J'ai commencé hier à écrire ces lignes : selon l'annonce de la rencontre  inter-blogueurs 2022, je devais trouver avant ce vendredi 16 septembre 2022 à 23h59 trois livres, les présenter comme ceux qui avaient changé ma vie et en tirer un article à publier ici.

    Remarquez, ce n'est pas tellement que je manquais d'idées pour alimenter ce blog : créé entre hier et avant-hier --- je ne vous raconte pas le bazar, avec changement de nom de domaine et tout le tralala --- ce ne sont pas vraiment les idées qui manquent. Mais comme c'est un peu à cause de l'organisateur d'inter-blogueurs 2022 que je me suis depuis mardi retrouvé dans l'aventure du blog, allons-y ! 

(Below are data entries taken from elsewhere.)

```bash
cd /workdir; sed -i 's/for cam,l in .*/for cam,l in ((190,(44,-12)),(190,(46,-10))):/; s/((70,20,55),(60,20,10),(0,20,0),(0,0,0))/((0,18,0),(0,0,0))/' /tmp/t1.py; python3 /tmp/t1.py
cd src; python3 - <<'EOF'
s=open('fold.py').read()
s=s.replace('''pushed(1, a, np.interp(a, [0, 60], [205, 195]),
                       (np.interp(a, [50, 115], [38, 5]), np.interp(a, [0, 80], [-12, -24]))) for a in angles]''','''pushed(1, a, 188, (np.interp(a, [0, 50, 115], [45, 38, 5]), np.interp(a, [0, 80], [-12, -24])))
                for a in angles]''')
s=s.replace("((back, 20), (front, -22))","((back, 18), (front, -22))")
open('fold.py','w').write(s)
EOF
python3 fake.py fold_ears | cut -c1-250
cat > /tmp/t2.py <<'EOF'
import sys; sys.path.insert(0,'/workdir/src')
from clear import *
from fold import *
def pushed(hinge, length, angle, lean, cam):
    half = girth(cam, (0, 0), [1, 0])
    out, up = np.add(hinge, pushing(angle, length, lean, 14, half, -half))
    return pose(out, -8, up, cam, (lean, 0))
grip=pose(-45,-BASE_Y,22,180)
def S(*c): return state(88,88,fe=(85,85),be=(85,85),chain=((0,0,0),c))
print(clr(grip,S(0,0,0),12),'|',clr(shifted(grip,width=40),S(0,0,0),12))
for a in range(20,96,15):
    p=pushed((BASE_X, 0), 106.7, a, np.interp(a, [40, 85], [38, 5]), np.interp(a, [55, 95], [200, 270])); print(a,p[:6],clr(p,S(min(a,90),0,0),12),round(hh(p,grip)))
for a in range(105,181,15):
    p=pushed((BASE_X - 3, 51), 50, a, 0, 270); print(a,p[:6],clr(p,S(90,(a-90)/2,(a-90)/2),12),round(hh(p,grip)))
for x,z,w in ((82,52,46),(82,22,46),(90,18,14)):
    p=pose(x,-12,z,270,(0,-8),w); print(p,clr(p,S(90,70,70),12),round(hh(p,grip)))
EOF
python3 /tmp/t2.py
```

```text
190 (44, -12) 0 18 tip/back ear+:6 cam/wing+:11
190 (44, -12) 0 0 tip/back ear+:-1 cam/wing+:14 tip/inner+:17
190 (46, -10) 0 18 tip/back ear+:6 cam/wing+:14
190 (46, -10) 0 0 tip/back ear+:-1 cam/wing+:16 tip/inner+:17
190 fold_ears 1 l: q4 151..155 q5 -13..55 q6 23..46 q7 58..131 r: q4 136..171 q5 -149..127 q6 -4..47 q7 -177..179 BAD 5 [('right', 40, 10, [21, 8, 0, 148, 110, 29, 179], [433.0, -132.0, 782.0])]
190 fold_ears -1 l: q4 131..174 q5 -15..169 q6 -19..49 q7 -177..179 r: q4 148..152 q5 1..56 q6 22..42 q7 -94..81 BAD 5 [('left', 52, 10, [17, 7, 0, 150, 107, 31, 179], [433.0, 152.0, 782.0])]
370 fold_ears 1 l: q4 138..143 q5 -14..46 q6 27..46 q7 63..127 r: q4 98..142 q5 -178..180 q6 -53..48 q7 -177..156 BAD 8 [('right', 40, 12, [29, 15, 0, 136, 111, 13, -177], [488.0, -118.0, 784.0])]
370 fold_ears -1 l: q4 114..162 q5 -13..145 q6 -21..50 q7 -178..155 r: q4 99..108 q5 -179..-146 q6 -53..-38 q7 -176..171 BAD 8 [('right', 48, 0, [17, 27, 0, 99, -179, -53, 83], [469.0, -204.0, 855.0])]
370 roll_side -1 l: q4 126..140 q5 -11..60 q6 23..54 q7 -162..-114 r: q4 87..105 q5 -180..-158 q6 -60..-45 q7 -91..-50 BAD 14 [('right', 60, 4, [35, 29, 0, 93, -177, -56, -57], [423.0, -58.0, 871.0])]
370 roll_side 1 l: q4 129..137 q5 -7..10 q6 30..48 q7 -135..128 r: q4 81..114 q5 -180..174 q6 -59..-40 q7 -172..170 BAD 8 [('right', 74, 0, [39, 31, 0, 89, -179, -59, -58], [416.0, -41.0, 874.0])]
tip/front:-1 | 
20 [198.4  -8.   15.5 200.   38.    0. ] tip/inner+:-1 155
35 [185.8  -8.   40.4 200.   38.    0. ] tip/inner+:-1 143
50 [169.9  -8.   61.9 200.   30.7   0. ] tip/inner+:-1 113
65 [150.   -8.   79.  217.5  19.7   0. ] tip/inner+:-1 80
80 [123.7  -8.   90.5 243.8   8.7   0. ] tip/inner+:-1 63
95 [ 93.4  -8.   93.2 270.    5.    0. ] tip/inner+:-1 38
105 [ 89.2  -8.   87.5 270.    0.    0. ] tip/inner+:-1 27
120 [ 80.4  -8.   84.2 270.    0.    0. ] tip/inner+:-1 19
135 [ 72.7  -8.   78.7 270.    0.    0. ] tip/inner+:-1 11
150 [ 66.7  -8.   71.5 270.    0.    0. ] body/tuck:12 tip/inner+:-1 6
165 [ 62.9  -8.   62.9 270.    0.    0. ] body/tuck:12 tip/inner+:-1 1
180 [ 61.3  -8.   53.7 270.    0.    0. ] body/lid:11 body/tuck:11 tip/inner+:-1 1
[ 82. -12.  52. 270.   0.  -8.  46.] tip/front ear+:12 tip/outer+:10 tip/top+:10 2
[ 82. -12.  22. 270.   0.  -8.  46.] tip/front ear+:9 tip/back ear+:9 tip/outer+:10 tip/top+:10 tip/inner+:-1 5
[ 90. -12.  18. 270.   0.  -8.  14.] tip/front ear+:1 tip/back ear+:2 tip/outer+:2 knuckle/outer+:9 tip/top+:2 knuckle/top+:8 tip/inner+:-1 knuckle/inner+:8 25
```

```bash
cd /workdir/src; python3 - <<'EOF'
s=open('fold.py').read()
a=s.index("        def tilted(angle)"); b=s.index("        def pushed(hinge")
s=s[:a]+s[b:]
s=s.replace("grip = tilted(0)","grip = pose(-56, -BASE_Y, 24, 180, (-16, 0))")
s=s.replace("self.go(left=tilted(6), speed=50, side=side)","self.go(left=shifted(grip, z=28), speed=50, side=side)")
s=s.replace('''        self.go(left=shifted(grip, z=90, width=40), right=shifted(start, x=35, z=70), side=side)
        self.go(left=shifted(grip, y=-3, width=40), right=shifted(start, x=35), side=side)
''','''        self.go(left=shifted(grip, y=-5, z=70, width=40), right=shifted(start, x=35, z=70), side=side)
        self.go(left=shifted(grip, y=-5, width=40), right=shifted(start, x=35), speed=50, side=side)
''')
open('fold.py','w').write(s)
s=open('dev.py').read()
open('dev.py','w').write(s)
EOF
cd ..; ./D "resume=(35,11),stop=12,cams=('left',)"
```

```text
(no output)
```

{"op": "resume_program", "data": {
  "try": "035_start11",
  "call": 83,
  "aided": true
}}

    Le défi est donc de présenter trois livres qui m'ont ouvert de nouveaux horizons, de nouvelles possibilités, qui ont donc, en un sens, "changé ma vie",  mais bien sûr il faut de mon point de vue qu'ils puissent illustrer par la même occasion les principes fondamentaux de la méthode que je propose ici pour aider les parents et les jeunes à aider les jeunes à réussir en maths, méthode fondée sur un bien commun à toute l'humanité, qu'aucun copyright ne saurait accaparer : Eurêka ! Avant de présenter les trois livres, je veux donc en dire quelques mots.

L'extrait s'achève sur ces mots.